La vision universaliste typique de la personnalité de saint Paul, tout au
moins du Paul chrétien après l'événement de la route de Damas, doit
certainement son impulsion de base à la foi en Jésus Christ, dans la mesure
où la figure du Ressuscité se place désormais au-delà de toute limitation
particulariste; en effet, pour l'apôtre «il n'y a plus ni juif ni païen, il
n'y a plus esclave ni homme libre, il n'y a plus l'homme et la femme, car
tous vous ne faites plus qu'un dans le Christ Jésus» (Ga 3, 28). Toutefois,
la situation historique et culturelle de son époque et de son milieu ne peut
elle aussi qu'avoir influencé ses choix et son engagement. Certains ont
défini Paul comme l'«homme des trois cultures», en tenant compte de son
origine juive, de sa langue grecque, et de sa prérogative de «civis romanus»,
comme l'atteste également le nom d'origine latine. Il faut en particulier
rappeler la philosophie stoïque, qui dominait à l'époque de Paul et qui
influença, même si c'est de manière marginale, également le christianisme. A
ce propos, nous ne pouvons pas ne pas citer plusieurs noms de philosophes
stoïciens comme Zénon et Cléanthe, et ensuite ceux chronologiquement plus
proches de Paul comme Sénèque, Musonius et Epictète: on trouve chez eux des
valeurs très élevées d'humanité et de sagesse, qui seront naturellement
accueillies par le christianisme. Comme l'écrit très justement un chercheur
dans ce domaine, «la Stoa... annonça un nouvel idéal, qui imposait en effet
des devoirs à l'homme envers ses semblables, mais qui dans le même temps le
libérait de tous les liens physiques et nationaux et en faisait un être
purement spirituel» (M. Pohlenz, La Stoa, I, Florence2 1978, pp. 565sq). Que
l'on pense, par exemple, à la doctrine de l'univers entendu comme un unique
grand corps harmonieux, et en conséquence à la doctrine de l'égalité entre
tous les hommes sans distinctions sociales, à l'équivalence tout au moins de
principe entre l'homme et la femme, et ensuite à l'idéal de la frugalité, de
la juste mesure et de la maîtrise de soi pour éviter tout excès. Lorsque
Paul écrit aux Philippiens: «Tout ce qui est vrai et noble, tout ce qui est
juste et pur, tout ce qui est digne d'être aimé et honoré, tout ce qui
s'appelle vertu et qui mérite des éloges, tout cela, prenez-le à votre
compte» (Ph 4, 8), il ne fait que reprendre une conception typiquement
humaniste propre à cette sagesse philosophique.

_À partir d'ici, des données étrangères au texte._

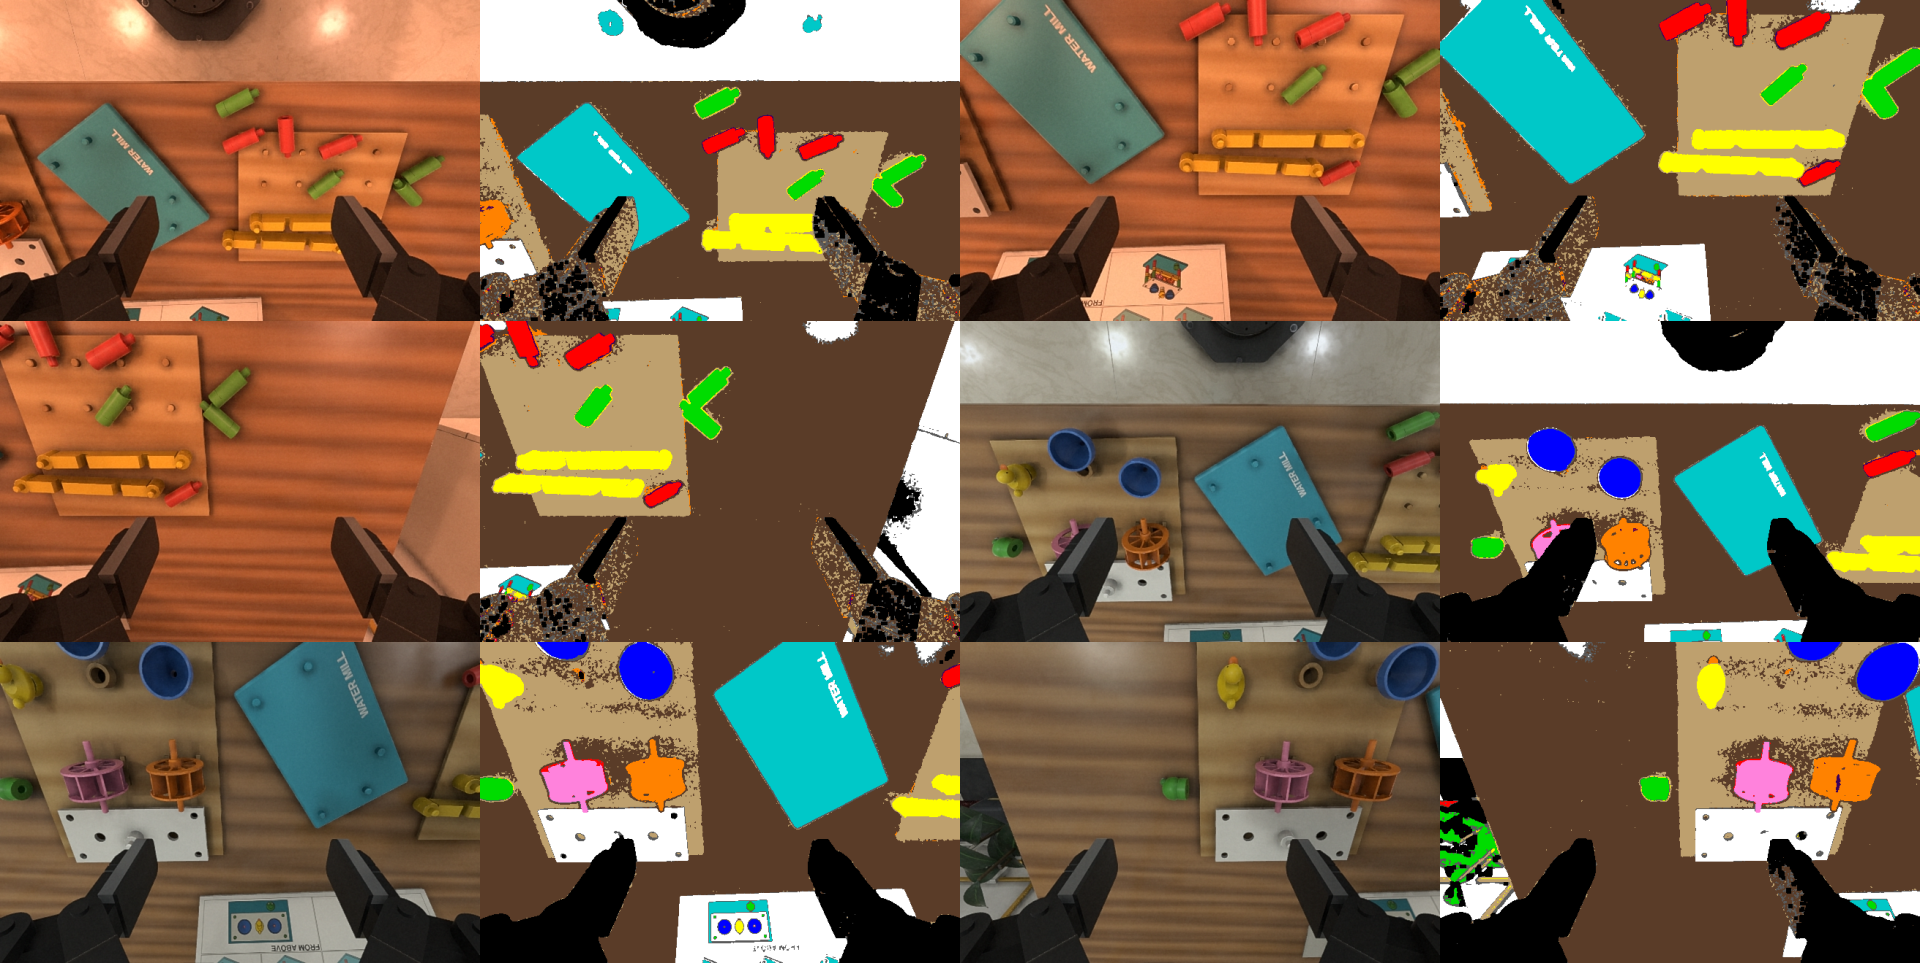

A l'époque de saint Paul était également en cours une crise de la religion
traditionnelle, tout au moins dans ses aspects mythologiques et également
civiques. Après que Lucrèce, déjà un siècle auparavant, avait de manière
polémique affirmé que «la religion a conduit à tant de méfaits»
(De rerum
natura, 1,101), un philosophe comme Sénèque, en allant bien au-delà de tout
ritualisme extérieur, enseignait que «Dieu est proche de toi, il est avec
toi, il est en toi» (Lettres à Lucilius, 41, 1). De même, quand Paul
s'adresse à un auditoire de philosophes épicuriens et stoïciens dans
l'Aréopage d'Athènes, il dit textuellement que «Dieu... n'habite pas les
temples construits par l'homme... En effet, c'est en lui qu'il nous est
donné de vivre, de nous mouvoir, d'exister» (Ac 17, 24.28). Avec ces termes,
il fait certainement écho à la foi juive dans un Dieu qui n'est pas
représentable en termes anthropomorphiques, mais il se place également sur
une longueur d'onde religieuse que ses auditeurs connaissaient bien. Nous
devons, en outre, tenir compte du fait que de nombreux cultes païens
n'utilisaient pas les temples officiels de la ville, et se déroulaient dans
des lieux privés qui favorisaient l'initiation des adeptes. Cela ne
constituait donc pas un motif d'étonnement si les réunions chrétiennes (le ekklesíai), comme nous l'attestent en particulier les lettres pauliniennes,
avaient lieu dans des maisons privées. A cette époque, du reste, il
n'existait encore aucun édifice public. Les réunions des chrétiens devaient
donc apparaître aux contemporains comme une simple variante de leur pratique
religieuse plus intime. Les différences entre les cultes païens et le culte
chrétien ne sont pourtant pas de moindre importance et concernent aussi bien
la conscience de l'identité des participants que la participation en commun
d'hommes et de femmes, la célébration de la «cène du Seigneur» et la lecture
des Ecritures.
En conclusion, de cette rapide vue d'ensemble du milieu culturel du premier
siècle de l'ère chrétienne il ressort qu'il n'est pas possible de comprendre
comme il se doit saint Paul sans le placer sur la toile de fond, aussi bien
juive que païenne, de son temps. De cette manière, sa figure acquiert une
force historique et idéale, en révélant à la fois les points communs et
l'originalité par rapport au milieu. Mais cela vaut également pour la
christianisme en général, dont l'apôtre Paul est un paradigme de premier
ordre, dont nous avons encore tous beaucoup à apprendre. Tel est l'objectif
de l'Année paulinienne: apprendre de saint Paul, apprendre la foi, apprendre
le Christ, apprendre enfin la route d'une vie juste.
(ZF08070302)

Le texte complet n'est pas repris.